Isotopic metrology of carbon dioxide. II. Effects of ion source materials, conductance, emission, and accelerating voltage on dual-inlet cross contamination

Abstract

We report high-precision isotopic carbon dioxide measurements, made before and after ion source modification to gas isotope ratio mass spectrometry (IRMS) instruments. Measurement protocols were designed to explore the effects of ion source material substitution, source conductance, inlet pressure, electron emission, acceleration potential, and inlet changeover equilibration time.
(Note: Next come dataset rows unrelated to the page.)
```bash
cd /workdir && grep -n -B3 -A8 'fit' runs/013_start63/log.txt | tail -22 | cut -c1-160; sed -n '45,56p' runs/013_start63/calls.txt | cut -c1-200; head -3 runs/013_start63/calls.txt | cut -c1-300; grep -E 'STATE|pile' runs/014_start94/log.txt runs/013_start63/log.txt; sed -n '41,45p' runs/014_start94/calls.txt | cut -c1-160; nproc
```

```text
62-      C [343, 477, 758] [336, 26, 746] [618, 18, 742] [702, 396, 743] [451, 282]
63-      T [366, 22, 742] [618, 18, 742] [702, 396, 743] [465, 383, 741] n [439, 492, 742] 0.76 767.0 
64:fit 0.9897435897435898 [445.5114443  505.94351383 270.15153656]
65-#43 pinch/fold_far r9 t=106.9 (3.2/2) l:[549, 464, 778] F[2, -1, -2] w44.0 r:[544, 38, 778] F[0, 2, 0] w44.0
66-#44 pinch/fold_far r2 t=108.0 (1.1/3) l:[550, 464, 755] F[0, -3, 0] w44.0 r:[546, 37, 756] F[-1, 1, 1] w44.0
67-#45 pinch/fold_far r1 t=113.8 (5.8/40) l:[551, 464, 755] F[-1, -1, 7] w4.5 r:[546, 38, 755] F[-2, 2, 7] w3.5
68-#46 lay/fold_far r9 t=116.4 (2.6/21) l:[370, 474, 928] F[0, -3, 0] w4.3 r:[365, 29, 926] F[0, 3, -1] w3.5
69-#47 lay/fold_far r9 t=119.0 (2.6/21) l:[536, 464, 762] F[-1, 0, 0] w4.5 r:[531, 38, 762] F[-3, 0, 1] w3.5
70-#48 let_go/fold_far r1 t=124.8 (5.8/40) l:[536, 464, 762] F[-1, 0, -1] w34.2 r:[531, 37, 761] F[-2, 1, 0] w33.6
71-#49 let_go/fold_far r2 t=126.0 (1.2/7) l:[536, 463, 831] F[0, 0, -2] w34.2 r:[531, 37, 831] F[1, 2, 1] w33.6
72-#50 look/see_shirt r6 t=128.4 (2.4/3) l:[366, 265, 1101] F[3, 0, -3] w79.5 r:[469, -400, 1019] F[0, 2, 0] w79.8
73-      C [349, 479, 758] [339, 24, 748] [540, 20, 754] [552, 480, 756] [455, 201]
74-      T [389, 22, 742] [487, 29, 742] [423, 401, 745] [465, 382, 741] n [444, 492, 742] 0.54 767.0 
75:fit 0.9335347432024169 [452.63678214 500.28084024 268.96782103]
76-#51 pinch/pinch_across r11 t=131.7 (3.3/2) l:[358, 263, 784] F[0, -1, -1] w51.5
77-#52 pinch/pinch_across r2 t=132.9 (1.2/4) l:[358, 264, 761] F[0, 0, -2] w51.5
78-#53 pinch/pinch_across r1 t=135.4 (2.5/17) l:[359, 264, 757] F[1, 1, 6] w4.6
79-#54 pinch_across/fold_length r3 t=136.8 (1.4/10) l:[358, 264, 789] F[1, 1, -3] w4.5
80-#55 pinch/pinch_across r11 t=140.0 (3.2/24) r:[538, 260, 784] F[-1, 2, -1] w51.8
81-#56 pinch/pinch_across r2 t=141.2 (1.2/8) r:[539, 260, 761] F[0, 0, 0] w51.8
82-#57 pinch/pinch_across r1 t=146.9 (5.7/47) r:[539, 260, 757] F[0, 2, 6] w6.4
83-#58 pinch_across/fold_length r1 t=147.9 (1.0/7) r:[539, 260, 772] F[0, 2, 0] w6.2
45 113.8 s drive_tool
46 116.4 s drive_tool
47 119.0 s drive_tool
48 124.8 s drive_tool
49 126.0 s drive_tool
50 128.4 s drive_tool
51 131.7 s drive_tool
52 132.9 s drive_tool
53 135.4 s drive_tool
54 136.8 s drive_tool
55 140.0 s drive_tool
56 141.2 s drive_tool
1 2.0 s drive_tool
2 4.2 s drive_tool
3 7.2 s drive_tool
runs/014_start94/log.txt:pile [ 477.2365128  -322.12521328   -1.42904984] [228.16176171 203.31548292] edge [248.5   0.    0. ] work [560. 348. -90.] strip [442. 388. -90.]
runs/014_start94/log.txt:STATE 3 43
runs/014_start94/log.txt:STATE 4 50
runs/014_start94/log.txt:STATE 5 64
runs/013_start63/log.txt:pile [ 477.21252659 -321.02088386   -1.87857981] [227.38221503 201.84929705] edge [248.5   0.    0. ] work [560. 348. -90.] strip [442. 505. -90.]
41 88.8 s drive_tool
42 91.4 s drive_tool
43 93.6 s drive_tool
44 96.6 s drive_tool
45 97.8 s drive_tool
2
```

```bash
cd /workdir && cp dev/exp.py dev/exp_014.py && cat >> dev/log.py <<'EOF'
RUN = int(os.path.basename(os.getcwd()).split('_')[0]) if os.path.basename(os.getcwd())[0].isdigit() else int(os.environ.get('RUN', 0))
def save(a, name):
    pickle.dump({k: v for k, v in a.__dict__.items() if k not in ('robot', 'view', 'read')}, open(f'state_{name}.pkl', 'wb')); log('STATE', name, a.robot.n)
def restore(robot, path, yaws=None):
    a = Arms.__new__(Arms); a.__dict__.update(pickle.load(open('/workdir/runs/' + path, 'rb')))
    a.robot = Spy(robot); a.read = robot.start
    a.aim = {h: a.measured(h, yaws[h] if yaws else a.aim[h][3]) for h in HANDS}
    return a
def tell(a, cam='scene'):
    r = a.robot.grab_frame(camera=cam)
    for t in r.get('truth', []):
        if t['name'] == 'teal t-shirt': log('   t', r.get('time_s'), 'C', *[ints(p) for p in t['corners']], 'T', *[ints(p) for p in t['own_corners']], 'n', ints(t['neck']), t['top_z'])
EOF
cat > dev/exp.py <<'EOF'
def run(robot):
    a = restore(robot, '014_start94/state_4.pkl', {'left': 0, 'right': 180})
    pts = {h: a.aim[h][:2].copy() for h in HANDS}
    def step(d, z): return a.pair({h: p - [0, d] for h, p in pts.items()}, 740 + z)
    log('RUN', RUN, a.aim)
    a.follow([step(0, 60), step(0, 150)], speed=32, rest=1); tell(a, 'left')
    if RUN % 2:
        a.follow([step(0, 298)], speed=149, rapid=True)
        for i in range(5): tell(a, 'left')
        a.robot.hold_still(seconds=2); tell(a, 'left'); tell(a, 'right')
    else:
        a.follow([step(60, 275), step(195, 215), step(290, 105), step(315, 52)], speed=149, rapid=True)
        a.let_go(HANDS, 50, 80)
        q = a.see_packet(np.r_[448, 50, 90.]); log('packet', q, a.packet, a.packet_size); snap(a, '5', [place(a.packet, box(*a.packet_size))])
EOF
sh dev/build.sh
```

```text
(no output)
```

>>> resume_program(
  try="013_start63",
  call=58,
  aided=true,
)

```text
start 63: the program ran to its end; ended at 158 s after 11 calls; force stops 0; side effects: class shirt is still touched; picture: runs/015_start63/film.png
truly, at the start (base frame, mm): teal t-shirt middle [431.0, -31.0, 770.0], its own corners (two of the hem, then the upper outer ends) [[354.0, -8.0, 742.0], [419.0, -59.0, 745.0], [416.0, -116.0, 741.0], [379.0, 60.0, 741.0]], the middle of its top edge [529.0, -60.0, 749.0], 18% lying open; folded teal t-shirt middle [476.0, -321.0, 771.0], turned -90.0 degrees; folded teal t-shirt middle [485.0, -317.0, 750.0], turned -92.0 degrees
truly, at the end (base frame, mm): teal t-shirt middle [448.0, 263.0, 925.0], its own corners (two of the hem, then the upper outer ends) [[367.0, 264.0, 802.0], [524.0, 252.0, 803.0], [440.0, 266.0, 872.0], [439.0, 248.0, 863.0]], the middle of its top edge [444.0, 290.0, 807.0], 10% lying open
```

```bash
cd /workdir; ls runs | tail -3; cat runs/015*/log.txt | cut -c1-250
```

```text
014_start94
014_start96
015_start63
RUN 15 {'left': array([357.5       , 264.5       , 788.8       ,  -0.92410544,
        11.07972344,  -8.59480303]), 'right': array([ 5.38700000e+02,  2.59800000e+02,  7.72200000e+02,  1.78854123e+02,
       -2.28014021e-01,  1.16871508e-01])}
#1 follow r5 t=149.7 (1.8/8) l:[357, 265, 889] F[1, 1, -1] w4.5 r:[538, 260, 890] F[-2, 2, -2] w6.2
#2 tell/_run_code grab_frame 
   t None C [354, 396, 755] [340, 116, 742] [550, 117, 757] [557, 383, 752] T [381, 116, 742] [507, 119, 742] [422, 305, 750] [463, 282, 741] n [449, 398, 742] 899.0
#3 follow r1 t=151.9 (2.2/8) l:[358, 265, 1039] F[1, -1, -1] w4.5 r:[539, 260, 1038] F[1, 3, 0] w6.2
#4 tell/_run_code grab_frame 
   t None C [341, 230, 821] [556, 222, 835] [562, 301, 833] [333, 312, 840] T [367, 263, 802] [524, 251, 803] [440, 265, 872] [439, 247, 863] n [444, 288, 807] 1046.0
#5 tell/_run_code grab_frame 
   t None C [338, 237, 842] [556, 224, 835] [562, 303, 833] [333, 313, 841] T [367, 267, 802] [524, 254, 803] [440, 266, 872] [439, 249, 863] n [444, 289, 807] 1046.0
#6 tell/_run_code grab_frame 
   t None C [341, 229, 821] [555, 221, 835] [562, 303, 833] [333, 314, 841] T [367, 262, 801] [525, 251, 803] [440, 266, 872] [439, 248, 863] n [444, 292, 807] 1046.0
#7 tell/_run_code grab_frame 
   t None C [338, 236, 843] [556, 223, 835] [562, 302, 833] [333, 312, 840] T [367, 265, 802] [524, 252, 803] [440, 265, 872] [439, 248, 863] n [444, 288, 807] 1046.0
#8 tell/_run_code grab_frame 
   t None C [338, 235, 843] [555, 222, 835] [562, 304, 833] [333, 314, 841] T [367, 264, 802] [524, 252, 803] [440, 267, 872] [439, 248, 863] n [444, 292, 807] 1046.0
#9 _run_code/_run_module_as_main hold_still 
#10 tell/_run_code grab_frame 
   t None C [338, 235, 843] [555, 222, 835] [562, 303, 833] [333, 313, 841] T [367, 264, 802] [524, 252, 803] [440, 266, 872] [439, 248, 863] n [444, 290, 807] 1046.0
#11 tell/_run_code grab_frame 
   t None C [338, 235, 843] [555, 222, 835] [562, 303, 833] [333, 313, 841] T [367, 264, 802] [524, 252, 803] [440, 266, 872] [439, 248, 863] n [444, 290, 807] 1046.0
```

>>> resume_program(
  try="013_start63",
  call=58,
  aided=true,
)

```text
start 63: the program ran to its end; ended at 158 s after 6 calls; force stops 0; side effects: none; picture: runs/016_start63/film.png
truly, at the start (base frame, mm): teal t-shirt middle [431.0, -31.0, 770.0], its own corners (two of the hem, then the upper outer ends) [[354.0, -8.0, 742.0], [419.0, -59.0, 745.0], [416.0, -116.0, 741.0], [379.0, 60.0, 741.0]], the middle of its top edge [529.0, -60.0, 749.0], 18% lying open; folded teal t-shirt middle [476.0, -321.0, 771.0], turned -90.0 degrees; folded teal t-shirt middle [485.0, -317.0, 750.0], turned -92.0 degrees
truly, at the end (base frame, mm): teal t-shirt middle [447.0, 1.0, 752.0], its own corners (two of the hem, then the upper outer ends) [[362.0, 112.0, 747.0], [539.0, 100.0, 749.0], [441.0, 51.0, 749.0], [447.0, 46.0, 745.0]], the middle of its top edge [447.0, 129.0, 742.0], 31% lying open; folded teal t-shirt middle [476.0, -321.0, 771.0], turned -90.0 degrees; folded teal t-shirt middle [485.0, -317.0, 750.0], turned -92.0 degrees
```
After modification of the IRMS instruments at the National Institute of Standards and Technology (NIST) and the Max-Planck-Institute for Chemistry (MPI-Mainz), immediate changes were observed. At NIST, measurements were no longer sensitive to inlet equilibration times greater than 15s, and different settings of ion source conductance resulted in δ13C shifts of about 0.04‰ per 10‰ measurement difference between sample and reference, a five-fold improvement. No significant changes in machine performance were observed after a month of use. After a year, performance had degraded slightly, but was controlled by ion source cleaning and the use of low-energy ion acceleration to minimize sputtering. At MPI-Mainz, results were very similar. We report cross-contamination coefficients measured since 1996, and discuss the role of adsorption, ion implantation, and sputtering on cross contamination in mass spectrometry systems. We recommend that users of high-precision IRMS instruments test for and minimize the effects described.